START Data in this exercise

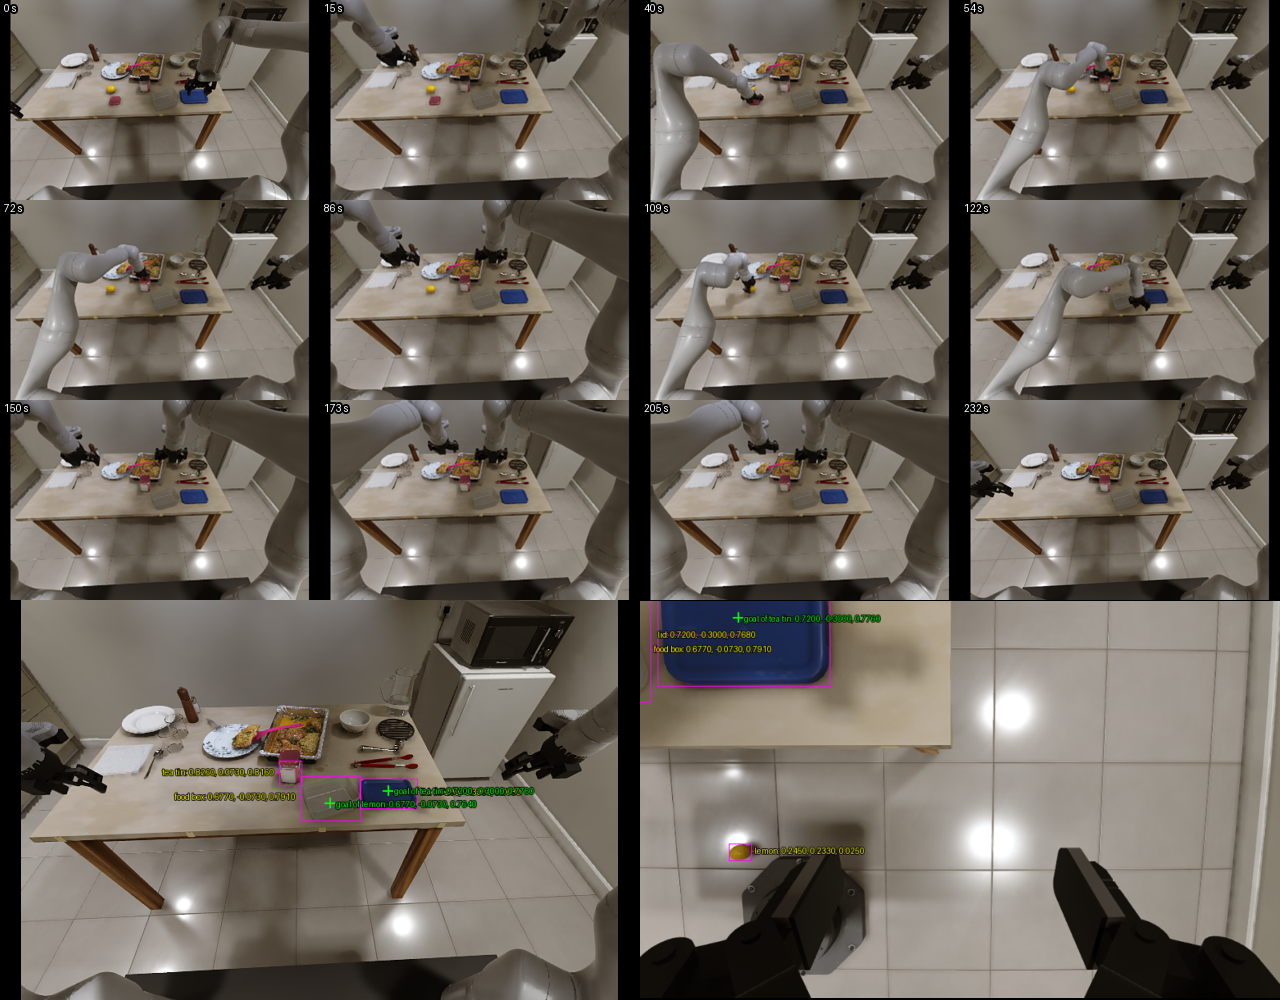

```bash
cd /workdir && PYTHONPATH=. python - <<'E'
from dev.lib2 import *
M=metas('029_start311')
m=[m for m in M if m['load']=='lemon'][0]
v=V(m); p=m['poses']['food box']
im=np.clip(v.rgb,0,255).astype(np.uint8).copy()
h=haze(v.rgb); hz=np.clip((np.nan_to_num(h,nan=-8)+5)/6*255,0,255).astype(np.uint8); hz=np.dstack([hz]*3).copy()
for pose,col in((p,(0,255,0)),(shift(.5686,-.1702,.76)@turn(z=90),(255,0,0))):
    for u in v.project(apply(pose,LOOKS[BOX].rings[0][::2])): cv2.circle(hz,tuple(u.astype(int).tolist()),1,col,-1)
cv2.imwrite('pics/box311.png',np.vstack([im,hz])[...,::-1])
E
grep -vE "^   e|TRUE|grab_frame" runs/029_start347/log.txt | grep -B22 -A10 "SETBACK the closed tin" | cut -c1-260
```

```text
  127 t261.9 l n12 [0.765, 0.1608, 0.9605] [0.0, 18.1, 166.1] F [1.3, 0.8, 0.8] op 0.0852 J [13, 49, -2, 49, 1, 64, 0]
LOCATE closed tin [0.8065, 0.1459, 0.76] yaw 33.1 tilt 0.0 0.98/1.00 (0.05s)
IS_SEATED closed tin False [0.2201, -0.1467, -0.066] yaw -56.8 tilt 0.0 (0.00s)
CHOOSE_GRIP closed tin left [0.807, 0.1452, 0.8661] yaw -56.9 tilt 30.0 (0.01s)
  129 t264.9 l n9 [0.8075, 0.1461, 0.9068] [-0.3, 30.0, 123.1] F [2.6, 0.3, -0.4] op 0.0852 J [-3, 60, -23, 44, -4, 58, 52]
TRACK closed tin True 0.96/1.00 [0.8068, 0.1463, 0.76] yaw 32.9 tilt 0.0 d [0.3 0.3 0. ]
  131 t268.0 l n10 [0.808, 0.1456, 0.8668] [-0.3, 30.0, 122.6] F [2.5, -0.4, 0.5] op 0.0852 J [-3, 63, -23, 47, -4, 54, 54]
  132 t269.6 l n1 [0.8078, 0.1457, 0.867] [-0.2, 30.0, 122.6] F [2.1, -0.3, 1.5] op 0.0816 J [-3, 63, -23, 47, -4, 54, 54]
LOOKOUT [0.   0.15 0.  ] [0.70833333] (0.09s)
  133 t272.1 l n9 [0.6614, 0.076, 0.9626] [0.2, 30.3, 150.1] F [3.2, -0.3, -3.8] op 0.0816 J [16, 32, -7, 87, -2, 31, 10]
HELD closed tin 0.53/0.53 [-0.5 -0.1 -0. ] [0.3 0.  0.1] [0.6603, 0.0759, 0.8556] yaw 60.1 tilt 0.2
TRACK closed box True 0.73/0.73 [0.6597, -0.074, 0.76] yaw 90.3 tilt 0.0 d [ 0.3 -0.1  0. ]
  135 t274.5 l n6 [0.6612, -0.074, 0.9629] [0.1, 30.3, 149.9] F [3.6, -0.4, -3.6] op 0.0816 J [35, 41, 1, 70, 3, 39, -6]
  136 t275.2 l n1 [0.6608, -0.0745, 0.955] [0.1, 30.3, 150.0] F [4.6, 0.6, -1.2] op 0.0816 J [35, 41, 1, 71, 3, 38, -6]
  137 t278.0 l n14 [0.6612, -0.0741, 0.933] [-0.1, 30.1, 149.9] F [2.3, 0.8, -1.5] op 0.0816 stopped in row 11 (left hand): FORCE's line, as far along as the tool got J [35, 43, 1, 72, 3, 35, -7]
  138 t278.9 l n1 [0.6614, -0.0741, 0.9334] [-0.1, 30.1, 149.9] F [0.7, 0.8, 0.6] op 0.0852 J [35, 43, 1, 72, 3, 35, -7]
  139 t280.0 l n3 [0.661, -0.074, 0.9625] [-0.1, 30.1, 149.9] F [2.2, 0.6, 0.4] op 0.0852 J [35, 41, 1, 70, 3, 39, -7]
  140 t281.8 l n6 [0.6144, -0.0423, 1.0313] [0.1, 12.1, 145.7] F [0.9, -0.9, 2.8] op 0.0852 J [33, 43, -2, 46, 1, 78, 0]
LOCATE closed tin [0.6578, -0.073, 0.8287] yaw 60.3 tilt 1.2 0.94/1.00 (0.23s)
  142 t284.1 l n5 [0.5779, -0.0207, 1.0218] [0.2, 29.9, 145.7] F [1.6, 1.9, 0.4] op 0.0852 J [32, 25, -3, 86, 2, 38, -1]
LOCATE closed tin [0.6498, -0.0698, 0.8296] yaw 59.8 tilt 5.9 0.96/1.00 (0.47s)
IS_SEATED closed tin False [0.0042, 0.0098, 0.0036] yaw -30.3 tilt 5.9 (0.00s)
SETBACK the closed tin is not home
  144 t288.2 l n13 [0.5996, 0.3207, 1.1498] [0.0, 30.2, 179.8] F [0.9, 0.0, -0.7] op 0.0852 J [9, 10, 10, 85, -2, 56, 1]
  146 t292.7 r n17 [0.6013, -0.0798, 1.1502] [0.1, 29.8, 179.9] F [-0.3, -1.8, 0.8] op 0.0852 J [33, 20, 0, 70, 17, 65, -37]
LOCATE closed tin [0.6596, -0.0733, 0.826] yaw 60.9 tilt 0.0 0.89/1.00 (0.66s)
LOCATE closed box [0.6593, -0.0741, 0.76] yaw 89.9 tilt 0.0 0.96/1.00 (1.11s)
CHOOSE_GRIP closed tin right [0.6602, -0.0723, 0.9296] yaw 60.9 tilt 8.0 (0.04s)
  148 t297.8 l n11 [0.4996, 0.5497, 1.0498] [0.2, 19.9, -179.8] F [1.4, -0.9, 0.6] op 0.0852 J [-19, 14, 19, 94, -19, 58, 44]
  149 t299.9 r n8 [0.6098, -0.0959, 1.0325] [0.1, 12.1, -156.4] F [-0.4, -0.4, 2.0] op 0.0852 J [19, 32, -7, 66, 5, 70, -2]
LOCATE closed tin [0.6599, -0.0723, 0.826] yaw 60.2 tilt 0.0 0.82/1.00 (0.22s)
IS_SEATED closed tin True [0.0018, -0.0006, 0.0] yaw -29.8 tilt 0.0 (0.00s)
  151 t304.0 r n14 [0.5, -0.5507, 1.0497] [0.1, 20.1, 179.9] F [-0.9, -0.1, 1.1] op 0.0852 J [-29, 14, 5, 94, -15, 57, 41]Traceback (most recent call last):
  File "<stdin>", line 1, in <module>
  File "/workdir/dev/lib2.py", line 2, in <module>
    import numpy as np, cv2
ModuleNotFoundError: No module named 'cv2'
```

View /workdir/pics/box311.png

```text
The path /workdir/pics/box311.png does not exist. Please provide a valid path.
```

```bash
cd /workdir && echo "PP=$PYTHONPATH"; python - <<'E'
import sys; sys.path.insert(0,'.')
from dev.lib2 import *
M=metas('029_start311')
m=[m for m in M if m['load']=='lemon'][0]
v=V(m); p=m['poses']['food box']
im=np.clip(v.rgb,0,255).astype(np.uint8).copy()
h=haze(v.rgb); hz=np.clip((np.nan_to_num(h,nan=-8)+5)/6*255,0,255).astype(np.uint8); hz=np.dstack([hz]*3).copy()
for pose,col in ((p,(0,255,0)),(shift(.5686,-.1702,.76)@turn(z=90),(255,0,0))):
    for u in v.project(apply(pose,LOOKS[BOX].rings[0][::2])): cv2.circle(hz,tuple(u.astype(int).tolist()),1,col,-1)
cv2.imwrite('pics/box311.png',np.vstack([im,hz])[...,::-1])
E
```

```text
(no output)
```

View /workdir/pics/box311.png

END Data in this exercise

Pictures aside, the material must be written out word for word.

```bash
cd /workdir && PYTHONPATH=. python - <<'E'
from dev.lib2 import *
M=metas('029_start311')
m=[m for m in M if m['load']=='lemon'][0]
v=V(m); p=m['poses']['food box']
im=np.clip(v.rgb,0,255).astype(np.uint8).copy()
h=haze(v.rgb); hz=np.clip((np.nan_to_num(h,nan=-8)+5)/6*255,0,255).astype(np.uint8); hz=np.dstack([hz]*3).copy()
for pose,col in((p,(0,255,0)),(shift(.5686,-.1702,.76)@turn(z=90),(255,0,0))):
    for u in v.project(apply(pose,LOOKS[BOX].rings[0][::2])): cv2.circle(hz,tuple(u.astype(int).tolist()),1,col,-1)
cv2.imwrite('pics/box311.png',np.vstack([im,hz])[...,::-1])
E
grep -vE "^   e|TRUE|grab_frame" runs/029_start347/log.txt | grep -B22 -A10 "SETBACK the closed tin" | cut -c1-260
```

```text
  127 t261.9 l n12 [0.765, 0.1608, 0.9605] [0.0, 18.1, 166.1] F [1.3, 0.8, 0.8] op 0.0852 J [13, 49, -2, 49, 1, 64, 0]
LOCATE closed tin [0.8065, 0.1459, 0.76] yaw 33.1 tilt 0.0 0.98/1.00 (0.05s)
IS_SEATED closed tin False [0.2201, -0.1467, -0.066] yaw -56.8 tilt 0.0 (0.00s)
CHOOSE_GRIP closed tin left [0.807, 0.1452, 0.8661] yaw -56.9 tilt 30.0 (0.01s)
  129 t264.9 l n9 [0.8075, 0.1461, 0.9068] [-0.3, 30.0, 123.1] F [2.6, 0.3, -0.4] op 0.0852 J [-3, 60, -23, 44, -4, 58, 52]
TRACK closed tin True 0.96/1.00 [0.8068, 0.1463, 0.76] yaw 32.9 tilt 0.0 d [0.3 0.3 0. ]
  131 t268.0 l n10 [0.808, 0.1456, 0.8668] [-0.3, 30.0, 122.6] F [2.5, -0.4, 0.5] op 0.0852 J [-3, 63, -23, 47, -4, 54, 54]
  132 t269.6 l n1 [0.8078, 0.1457, 0.867] [-0.2, 30.0, 122.6] F [2.1, -0.3, 1.5] op 0.0816 J [-3, 63, -23, 47, -4, 54, 54]
LOOKOUT [0.   0.15 0.  ] [0.70833333] (0.09s)
  133 t272.1 l n9 [0.6614, 0.076, 0.9626] [0.2, 30.3, 150.1] F [3.2, -0.3, -3.8] op 0.0816 J [16, 32, -7, 87, -2, 31, 10]
HELD closed tin 0.53/0.53 [-0.5 -0.1 -0. ] [0.3 0.  0.1] [0.6603, 0.0759, 0.8556] yaw 60.1 tilt 0.2
TRACK closed box True 0.73/0.73 [0.6597, -0.074, 0.76] yaw 90.3 tilt 0.0 d [ 0.3 -0.1  0. ]
  135 t274.5 l n6 [0.6612, -0.074, 0.9629] [0.1, 30.3, 149.9] F [3.6, -0.4, -3.6] op 0.0816 J [35, 41, 1, 70, 3, 39, -6]
  136 t275.2 l n1 [0.6608, -0.0745, 0.955] [0.1, 30.3, 150.0] F [4.6, 0.6, -1.2] op 0.0816 J [35, 41, 1, 71, 3, 38, -6]
  137 t278.0 l n14 [0.6612, -0.0741, 0.933] [-0.1, 30.1, 149.9] F [2.3, 0.8, -1.5] op 0.0816 stopped in row 11 (left hand): FORCE's line, as far along as the tool got J [35, 43, 1, 72, 3, 35, -7]
  138 t278.9 l n1 [0.6614, -0.0741, 0.9334] [-0.1, 30.1, 149.9] F [0.7, 0.8, 0.6] op 0.0852 J [35, 43, 1, 72, 3, 35, -7]
  139 t280.0 l n3 [0.661, -0.074, 0.9625] [-0.1, 30.1, 149.9] F [2.2, 0.6, 0.4] op 0.0852 J [35, 41, 1, 70, 3, 39, -7]
  140 t281.8 l n6 [0.6144, -0.0423, 1.0313] [0.1, 12.1, 145.7] F [0.9, -0.9, 2.8] op 0.0852 J [33, 43, -2, 46, 1, 78, 0]
LOCATE closed tin [0.6578, -0.073, 0.8287] yaw 60.3 tilt 1.2 0.94/1.00 (0.23s)
  142 t284.1 l n5 [0.5779, -0.0207, 1.0218] [0.2, 29.9, 145.7] F [1.6, 1.9, 0.4] op 0.0852 J [32, 25, -3, 86, 2, 38, -1]
LOCATE closed tin [0.6498, -0.0698, 0.8296] yaw 59.8 tilt 5.9 0.96/1.00 (0.47s)
IS_SEATED closed tin False [0.0042, 0.0098, 0.0036] yaw -30.3 tilt 5.9 (0.00s)
SETBACK the closed tin is not home
  144 t288.2 l n13 [0.5996, 0.3207, 1.1498] [0.0, 30.2, 179.8] F [0.9, 0.0, -0.7] op 0.0852 J [9, 10, 10, 85, -2, 56, 1]
  146 t292.7 r n17 [0.6013, -0.0798, 1.1502] [0.1, 29.8, 179.9] F [-0.3, -1.8, 0.8] op 0.0852 J [33, 20, 0, 70, 17, 65, -37]
LOCATE closed tin [0.6596, -0.0733, 0.826] yaw 60.9 tilt 0.0 0.89/1.00 (0.66s)
LOCATE closed box [0.6593, -0.0741, 0.76] yaw 89.9 tilt 0.0 0.96/1.00 (1.11s)
CHOOSE_GRIP closed tin right [0.6602, -0.0723, 0.9296] yaw 60.9 tilt 8.0 (0.04s)
  148 t297.8 l n11 [0.4996, 0.5497, 1.0498] [0.2, 19.9, -179.8] F [1.4, -0.9, 0.6] op 0.0852 J [-19, 14, 19, 94, -19, 58, 44]
  149 t299.9 r n8 [0.6098, -0.0959, 1.0325] [0.1, 12.1, -156.4] F [-0.4, -0.4, 2.0] op 0.0852 J [19, 32, -7, 66, 5, 70, -2]
LOCATE closed tin [0.6599, -0.0723, 0.826] yaw 60.2 tilt 0.0 0.82/1.00 (0.22s)
IS_SEATED closed tin True [0.0018, -0.0006, 0.0] yaw -29.8 tilt 0.0 (0.00s)
  151 t304.0 r n14 [0.5, -0.5507, 1.0497] [0.1, 20.1, 179.9] F [-0.9, -0.1, 1.1] op 0.0852 J [-29, 14, 5, 94, -15, 57, 41]Traceback (most recent call last):
  File "<stdin>", line 1, in <module>
  File "/workdir/dev/lib2.py", line 2, in <module>
    import numpy as np, cv2
ModuleNotFoundError: No module named 'cv2'
```

View /workdir/pics/box311.png

```text
The path /workdir/pics/box311.png does not exist. Please provide a valid path.
```

```bash
cd /workdir && echo "PP=$PYTHONPATH"; python - <<'E'
import sys; sys.path.insert(0,'.')
from dev.lib2 import *
M=metas('029_start311')
m=[m for m in M if m['load']=='lemon'][0]
v=V(m); p=m['poses']['food box']
im=np.clip(v.rgb,0,255).astype(np.uint8).copy()
h=haze(v.rgb); hz=np.clip((np.nan_to_num(h,nan=-8)+5)/6*255,0,255).astype(np.uint8); hz=np.dstack([hz]*3).copy()
for pose,col in ((p,(0,255,0)),(shift(.5686,-.1702,.76)@turn(z=90),(255,0,0))):
    for u in v.project(apply(pose,LOOKS[BOX].rings[0][::2])): cv2.circle(hz,tuple(u.astype(int).tolist()),1,col,-1)
cv2.imwrite('pics/box311.png',np.vstack([im,hz])[...,::-1])
E
```

```text
(no output)
```

View /workdir/pics/box311.png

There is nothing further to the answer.